The figures quoted are maximum throughputs (USB 2.0 – 480 Mbps, SATA 1.5 – 1.5 Gbps, SATA 3.0 – 3.0 Gbps)
and are not sustainable on large read/writes using a single drive anyway so I would not be overly concerned about quoted speeds.

Unless you are transferring a lot of large files, the best option would just be to buy a usb drive, in a single drive configuration it is fast enough and it saves on having to buy another interface, but if you are determined to go external Sata then I'd aim for a WD drive as my preferred option, they do one with USB2 and Esata which is handy for future upgrades.

Neither Buffalo or Iomega make their own drives (not sure buffalo even make an esata device anyway?) although buffalo make some good nas devices.

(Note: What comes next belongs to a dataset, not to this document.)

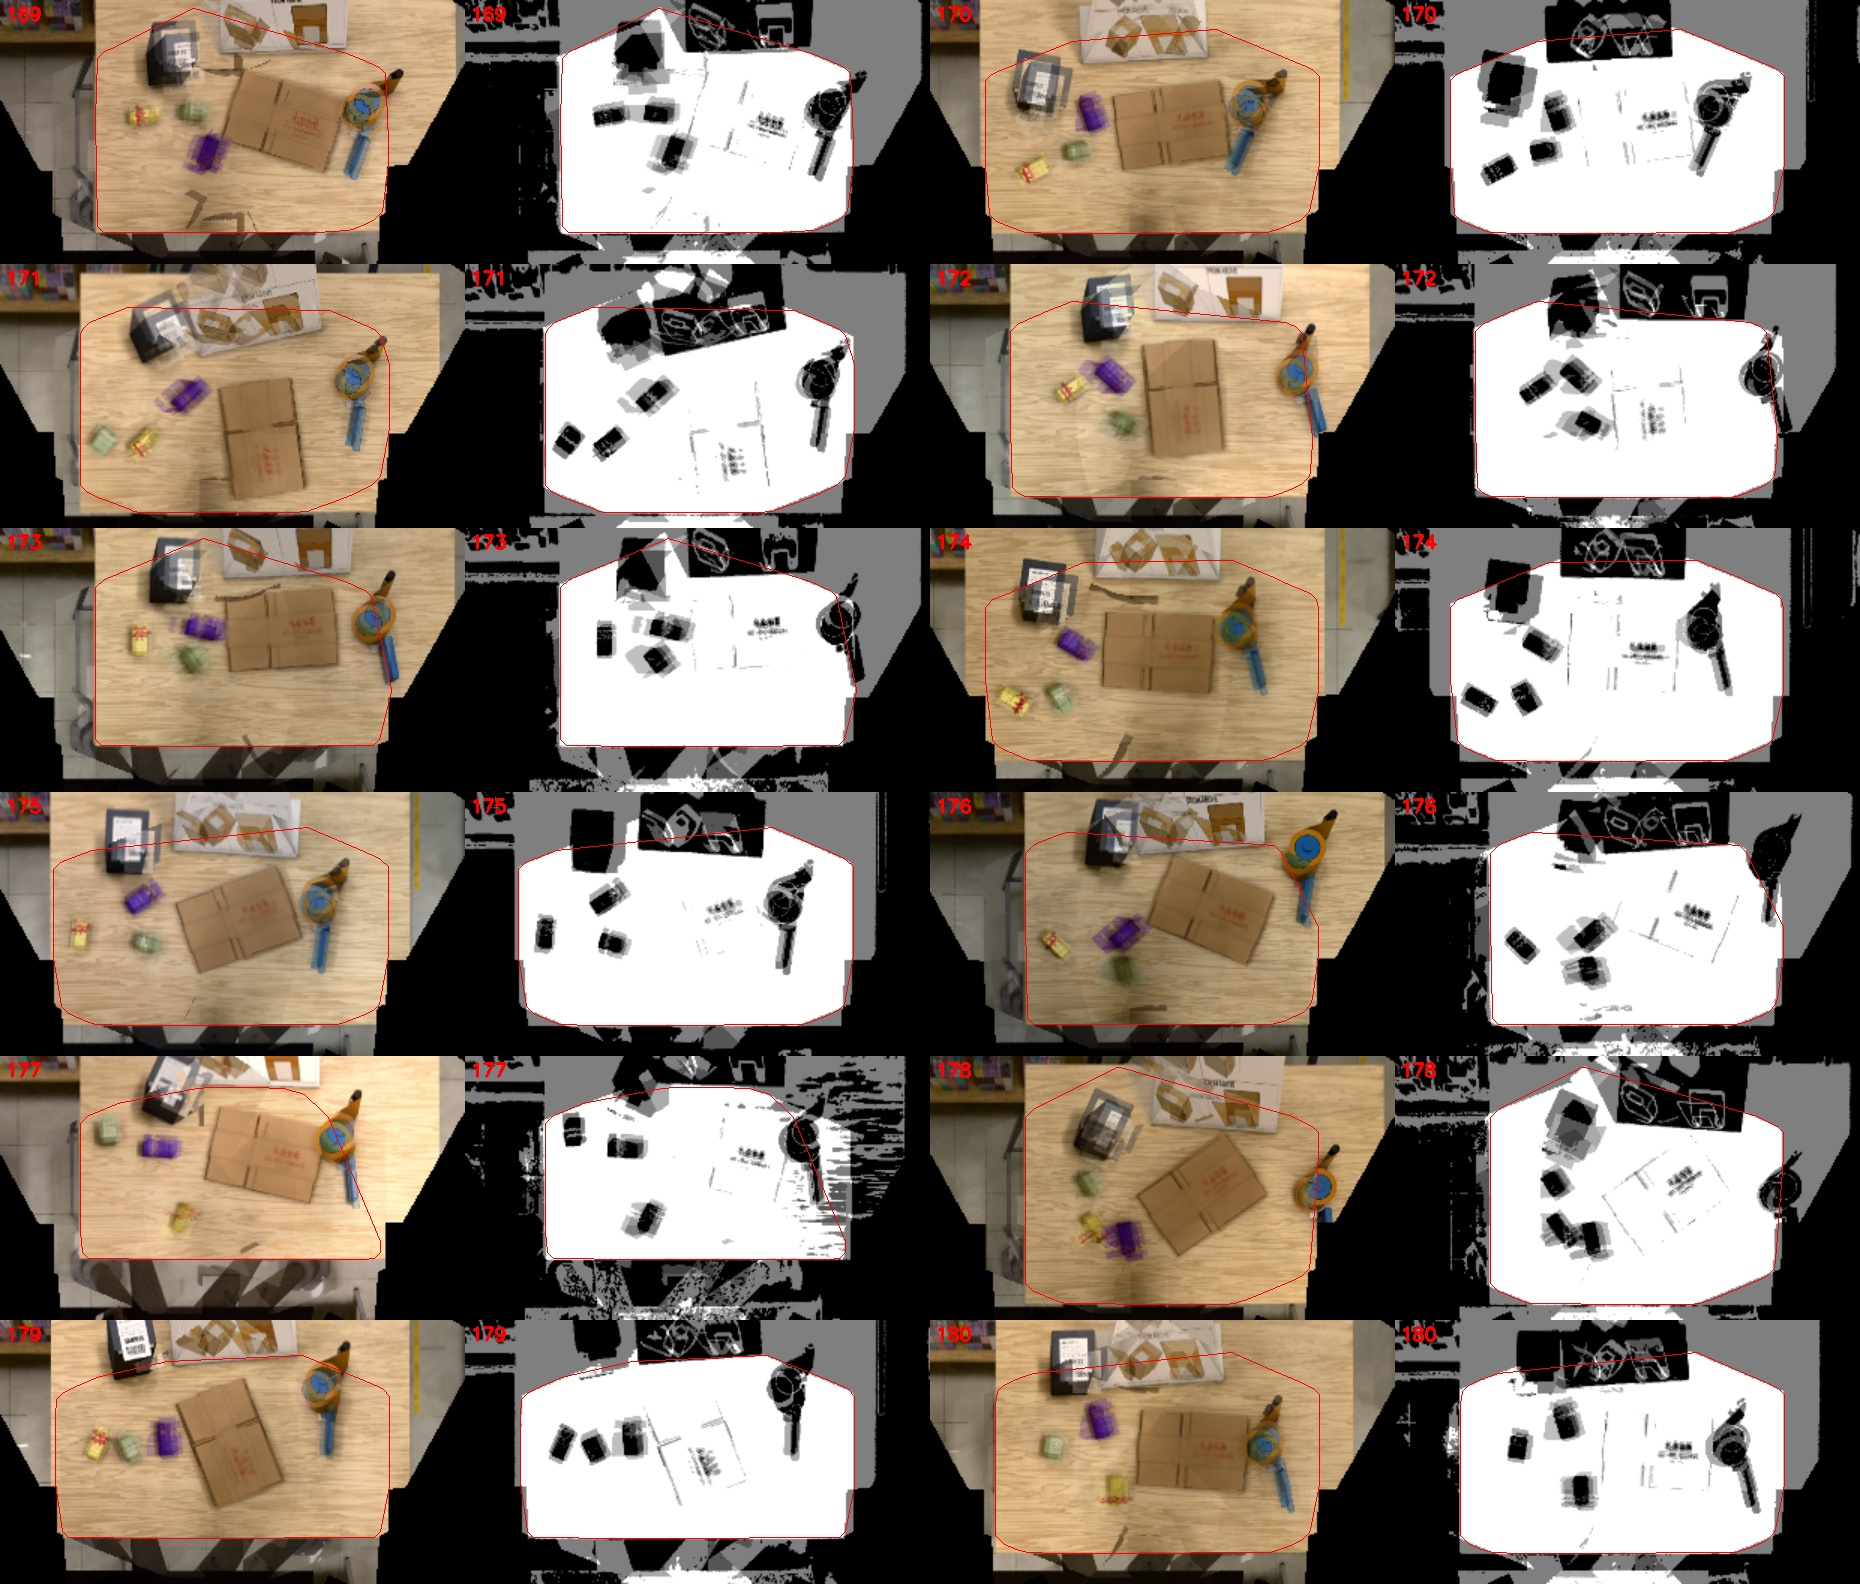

Hope that helps, but probably about as clear as mud

Cheers

Alex


Thanks for the input chaps! As stated my Motherboard does not support upto those speeds, only upto 150MBps. The files I need to transfer are indeed large, it's mostly video footage. I have about 50Gb's worth! My 2xHD's (total almost 1TB) are struggling now... and I need to basically archive it.

The price of a new adapter is about £12 new 500GB ESATA drive about £120.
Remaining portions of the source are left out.